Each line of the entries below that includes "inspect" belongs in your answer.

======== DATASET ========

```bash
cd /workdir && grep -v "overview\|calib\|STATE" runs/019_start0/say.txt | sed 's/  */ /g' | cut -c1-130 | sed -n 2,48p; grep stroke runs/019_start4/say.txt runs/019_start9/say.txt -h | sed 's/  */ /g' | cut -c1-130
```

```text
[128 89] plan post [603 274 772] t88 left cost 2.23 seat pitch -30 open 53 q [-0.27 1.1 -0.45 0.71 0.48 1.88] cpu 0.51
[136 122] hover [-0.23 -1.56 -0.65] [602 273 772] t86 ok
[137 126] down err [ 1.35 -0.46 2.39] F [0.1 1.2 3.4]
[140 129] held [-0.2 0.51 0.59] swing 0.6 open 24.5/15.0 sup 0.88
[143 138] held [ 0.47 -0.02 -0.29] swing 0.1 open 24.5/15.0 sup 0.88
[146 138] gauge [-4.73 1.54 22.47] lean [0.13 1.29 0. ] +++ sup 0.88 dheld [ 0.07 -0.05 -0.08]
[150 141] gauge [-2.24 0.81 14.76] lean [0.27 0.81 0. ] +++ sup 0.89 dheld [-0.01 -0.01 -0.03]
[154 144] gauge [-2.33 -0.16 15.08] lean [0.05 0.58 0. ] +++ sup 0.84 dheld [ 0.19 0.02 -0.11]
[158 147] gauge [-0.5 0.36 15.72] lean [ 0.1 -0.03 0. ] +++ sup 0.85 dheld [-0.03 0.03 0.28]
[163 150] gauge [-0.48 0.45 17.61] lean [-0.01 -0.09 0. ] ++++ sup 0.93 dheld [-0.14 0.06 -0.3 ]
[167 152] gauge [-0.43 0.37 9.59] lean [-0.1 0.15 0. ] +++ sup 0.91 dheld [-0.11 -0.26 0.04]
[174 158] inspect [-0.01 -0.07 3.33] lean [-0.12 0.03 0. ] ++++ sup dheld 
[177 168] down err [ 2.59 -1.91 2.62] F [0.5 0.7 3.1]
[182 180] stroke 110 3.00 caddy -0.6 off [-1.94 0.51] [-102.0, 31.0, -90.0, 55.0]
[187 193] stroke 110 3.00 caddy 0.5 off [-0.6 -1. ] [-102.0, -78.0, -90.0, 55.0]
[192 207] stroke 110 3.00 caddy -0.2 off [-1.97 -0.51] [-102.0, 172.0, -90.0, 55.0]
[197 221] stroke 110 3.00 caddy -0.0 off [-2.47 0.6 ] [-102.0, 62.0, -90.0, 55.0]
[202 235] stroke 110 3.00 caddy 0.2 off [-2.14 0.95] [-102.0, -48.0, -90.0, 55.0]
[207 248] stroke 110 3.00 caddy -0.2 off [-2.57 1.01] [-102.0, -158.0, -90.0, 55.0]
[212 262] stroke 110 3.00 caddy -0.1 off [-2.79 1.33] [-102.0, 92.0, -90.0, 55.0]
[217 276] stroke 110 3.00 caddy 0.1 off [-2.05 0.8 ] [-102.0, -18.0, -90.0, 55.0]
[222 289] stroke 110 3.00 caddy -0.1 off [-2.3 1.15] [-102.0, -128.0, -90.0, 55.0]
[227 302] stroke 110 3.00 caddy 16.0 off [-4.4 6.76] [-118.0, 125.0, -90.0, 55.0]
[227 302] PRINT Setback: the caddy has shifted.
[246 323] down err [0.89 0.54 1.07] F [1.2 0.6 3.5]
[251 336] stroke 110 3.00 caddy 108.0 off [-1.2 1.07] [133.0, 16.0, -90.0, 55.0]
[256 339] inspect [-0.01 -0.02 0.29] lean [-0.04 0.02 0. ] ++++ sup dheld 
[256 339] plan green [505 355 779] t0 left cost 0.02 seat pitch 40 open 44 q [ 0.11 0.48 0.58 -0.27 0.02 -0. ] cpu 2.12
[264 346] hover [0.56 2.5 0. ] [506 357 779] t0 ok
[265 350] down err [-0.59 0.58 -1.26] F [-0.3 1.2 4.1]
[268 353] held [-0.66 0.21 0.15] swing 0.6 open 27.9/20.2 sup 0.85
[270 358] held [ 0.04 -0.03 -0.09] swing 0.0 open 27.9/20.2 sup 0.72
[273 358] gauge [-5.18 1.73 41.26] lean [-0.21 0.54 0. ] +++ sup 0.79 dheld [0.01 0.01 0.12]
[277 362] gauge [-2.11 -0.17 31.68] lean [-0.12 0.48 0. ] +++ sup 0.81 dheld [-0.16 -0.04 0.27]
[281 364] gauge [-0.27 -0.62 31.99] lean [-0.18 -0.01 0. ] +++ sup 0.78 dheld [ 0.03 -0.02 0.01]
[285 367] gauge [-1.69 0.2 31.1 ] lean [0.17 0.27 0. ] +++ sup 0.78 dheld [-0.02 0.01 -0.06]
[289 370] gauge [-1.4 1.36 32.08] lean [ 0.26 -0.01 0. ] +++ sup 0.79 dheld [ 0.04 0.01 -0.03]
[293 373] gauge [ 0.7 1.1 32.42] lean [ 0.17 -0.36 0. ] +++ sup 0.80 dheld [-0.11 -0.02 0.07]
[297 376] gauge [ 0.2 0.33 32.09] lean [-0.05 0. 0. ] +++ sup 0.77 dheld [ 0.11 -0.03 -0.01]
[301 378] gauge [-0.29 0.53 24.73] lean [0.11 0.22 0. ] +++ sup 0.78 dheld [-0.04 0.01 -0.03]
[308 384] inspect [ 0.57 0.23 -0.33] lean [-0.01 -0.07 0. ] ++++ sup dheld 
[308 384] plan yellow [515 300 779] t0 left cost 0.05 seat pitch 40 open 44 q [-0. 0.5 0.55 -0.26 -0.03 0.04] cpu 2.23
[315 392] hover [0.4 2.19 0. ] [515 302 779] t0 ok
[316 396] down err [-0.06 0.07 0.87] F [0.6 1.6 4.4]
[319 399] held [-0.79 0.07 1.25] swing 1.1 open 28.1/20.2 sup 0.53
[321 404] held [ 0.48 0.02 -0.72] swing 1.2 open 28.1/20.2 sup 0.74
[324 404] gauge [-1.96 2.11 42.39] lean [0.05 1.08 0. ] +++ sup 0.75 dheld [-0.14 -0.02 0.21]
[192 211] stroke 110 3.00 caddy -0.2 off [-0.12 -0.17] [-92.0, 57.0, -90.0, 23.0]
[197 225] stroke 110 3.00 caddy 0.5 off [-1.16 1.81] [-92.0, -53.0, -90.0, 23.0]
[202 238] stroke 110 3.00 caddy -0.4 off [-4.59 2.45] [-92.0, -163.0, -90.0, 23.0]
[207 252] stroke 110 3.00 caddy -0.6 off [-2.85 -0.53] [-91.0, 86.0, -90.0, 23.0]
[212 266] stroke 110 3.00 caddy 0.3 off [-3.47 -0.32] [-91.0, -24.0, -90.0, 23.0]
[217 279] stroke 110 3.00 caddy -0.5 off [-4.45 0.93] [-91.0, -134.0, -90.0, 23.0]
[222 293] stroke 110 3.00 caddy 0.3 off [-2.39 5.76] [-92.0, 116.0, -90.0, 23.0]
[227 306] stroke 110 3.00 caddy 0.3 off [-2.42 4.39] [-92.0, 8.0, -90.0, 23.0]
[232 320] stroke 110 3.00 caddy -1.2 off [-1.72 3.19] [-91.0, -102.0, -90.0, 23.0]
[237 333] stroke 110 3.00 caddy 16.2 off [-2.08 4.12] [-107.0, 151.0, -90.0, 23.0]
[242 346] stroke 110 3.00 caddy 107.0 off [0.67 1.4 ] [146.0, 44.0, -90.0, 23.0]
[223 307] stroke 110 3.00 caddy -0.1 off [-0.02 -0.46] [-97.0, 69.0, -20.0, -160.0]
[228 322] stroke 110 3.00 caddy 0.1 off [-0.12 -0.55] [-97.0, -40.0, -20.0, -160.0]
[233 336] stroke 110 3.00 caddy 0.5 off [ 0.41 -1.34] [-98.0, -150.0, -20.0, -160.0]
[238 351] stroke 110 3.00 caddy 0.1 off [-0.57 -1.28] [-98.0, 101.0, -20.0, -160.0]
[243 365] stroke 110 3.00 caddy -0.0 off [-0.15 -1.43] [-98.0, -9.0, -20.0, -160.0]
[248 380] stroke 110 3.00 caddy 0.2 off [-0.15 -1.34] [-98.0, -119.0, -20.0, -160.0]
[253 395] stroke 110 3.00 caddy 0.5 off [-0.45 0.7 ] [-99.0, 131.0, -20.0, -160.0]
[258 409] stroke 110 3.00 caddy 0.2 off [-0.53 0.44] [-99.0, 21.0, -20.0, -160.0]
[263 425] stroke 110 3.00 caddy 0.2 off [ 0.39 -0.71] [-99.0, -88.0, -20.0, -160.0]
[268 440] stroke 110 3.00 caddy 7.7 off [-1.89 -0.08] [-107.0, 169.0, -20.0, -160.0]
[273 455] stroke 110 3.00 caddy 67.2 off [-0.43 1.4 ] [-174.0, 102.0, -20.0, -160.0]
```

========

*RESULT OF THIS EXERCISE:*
[174 158] inspect [-0.01 -0.07 3.33] lean [-0.12 0.03 0. ] ++++ sup dheld 
[256 339] inspect [-0.01 -0.02 0.29] lean [-0.04 0.02 0. ] ++++ sup dheld 
[308 384] inspect [ 0.57 0.23 -0.33] lean [-0.01 -0.07 0. ] ++++ sup dheld 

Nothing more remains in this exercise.